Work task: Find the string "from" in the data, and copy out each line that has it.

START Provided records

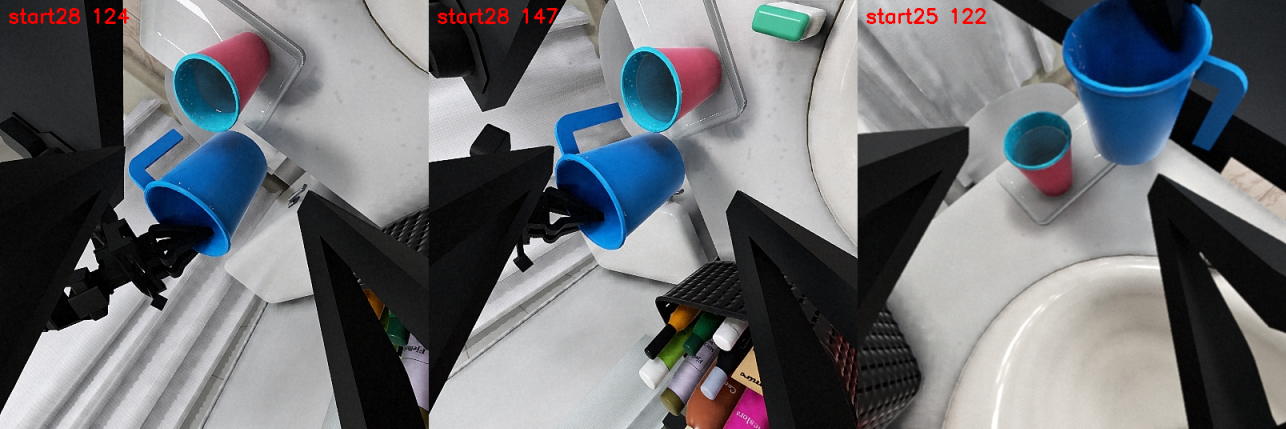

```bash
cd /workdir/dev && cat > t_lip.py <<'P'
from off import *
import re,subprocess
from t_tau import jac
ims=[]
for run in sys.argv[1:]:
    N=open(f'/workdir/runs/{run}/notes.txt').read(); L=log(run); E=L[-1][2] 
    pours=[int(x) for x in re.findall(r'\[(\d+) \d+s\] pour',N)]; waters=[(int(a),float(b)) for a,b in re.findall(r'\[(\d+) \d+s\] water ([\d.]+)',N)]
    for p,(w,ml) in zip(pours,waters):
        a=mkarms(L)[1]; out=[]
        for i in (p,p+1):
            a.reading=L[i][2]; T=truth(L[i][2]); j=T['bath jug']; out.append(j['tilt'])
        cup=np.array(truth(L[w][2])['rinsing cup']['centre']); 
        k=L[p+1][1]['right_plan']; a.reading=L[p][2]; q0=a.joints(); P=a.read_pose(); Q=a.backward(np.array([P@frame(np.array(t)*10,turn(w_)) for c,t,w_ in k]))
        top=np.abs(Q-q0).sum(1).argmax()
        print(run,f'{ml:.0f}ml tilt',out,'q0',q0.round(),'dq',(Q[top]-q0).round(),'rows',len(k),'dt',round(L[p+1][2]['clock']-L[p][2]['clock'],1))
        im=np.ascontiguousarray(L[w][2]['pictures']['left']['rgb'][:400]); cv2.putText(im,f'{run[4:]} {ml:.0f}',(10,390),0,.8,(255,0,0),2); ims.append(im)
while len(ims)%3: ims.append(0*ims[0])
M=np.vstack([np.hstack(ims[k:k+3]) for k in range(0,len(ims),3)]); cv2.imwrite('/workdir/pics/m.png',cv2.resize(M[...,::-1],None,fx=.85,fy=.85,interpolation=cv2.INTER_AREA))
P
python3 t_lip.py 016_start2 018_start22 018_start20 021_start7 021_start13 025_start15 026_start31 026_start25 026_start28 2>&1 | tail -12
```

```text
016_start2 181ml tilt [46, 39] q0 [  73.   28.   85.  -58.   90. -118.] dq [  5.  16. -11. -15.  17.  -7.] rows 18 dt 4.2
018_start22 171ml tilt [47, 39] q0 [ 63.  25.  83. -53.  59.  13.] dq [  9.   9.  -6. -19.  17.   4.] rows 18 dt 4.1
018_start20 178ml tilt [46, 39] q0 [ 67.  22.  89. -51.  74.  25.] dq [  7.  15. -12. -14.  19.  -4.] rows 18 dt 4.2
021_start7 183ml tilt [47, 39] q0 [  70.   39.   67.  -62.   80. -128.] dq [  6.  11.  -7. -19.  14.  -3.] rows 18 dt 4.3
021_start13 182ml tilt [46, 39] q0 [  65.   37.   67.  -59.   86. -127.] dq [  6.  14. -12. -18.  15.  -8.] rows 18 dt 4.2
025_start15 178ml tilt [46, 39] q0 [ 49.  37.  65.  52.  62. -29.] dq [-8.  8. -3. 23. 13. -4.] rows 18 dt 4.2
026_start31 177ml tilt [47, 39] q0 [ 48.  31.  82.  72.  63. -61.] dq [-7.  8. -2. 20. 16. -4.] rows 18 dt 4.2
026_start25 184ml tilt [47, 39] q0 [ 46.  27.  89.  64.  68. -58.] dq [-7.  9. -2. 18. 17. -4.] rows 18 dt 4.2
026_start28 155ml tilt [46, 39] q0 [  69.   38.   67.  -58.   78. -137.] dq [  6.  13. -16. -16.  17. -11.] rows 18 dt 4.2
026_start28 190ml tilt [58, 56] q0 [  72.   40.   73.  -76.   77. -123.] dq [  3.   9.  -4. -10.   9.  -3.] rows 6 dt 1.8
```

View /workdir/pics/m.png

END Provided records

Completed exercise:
from off import *
from t_tau import jac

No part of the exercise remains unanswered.